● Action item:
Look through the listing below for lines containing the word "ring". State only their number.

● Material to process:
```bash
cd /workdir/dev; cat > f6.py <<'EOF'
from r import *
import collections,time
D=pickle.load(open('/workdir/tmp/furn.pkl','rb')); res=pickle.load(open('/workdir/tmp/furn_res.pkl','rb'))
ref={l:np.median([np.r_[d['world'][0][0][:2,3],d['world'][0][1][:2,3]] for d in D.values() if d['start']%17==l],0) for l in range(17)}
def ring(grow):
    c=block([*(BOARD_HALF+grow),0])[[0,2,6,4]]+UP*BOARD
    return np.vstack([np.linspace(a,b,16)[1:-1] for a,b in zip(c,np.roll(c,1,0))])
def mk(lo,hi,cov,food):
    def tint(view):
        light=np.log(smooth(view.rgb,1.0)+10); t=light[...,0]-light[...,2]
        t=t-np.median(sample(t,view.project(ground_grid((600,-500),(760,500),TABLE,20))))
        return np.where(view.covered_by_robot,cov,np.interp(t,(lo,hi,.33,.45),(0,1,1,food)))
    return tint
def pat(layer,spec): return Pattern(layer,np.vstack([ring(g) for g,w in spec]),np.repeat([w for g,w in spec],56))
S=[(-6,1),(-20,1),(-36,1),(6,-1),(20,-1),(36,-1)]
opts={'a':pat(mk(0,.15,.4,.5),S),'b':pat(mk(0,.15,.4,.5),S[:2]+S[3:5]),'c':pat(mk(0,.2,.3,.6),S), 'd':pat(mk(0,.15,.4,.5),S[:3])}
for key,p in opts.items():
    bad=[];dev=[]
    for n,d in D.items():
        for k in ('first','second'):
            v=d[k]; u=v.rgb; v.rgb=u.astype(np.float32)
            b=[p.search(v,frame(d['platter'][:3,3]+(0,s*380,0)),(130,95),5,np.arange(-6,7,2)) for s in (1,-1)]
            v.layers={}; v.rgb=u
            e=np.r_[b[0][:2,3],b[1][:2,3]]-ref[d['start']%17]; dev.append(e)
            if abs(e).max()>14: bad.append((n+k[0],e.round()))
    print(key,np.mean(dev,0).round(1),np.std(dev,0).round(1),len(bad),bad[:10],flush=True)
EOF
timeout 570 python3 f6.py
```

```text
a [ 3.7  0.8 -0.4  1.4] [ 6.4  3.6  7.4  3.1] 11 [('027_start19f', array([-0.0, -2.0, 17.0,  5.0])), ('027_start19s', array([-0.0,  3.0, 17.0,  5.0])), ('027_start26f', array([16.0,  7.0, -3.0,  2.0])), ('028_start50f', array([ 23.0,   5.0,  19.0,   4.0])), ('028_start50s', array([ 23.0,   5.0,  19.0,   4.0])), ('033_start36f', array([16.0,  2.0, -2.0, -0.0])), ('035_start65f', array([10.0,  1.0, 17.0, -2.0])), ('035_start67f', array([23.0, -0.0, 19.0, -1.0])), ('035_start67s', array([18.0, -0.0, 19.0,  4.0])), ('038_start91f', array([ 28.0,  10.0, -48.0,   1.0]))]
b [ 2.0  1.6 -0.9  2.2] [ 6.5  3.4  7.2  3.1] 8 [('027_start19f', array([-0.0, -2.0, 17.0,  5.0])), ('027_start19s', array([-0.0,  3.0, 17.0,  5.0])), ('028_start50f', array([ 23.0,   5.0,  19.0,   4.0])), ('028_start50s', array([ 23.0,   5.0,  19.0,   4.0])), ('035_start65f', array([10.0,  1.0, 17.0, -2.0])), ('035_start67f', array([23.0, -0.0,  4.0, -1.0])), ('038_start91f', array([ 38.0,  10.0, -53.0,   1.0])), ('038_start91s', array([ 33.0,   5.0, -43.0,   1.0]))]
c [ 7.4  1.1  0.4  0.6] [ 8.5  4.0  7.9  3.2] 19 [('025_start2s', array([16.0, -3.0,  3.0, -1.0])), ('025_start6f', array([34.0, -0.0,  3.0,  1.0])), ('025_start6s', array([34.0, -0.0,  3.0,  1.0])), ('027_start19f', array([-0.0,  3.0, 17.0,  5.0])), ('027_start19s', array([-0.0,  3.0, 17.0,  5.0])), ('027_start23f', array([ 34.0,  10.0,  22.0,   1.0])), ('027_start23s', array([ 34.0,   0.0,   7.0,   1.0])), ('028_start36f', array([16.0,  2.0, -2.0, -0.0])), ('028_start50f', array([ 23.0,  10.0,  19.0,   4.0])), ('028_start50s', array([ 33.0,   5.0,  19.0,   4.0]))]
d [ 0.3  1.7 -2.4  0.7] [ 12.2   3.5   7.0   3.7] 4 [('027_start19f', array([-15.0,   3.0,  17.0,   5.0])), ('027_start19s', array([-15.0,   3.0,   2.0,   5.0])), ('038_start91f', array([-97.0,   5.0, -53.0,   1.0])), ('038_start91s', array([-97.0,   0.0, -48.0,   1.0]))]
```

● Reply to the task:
2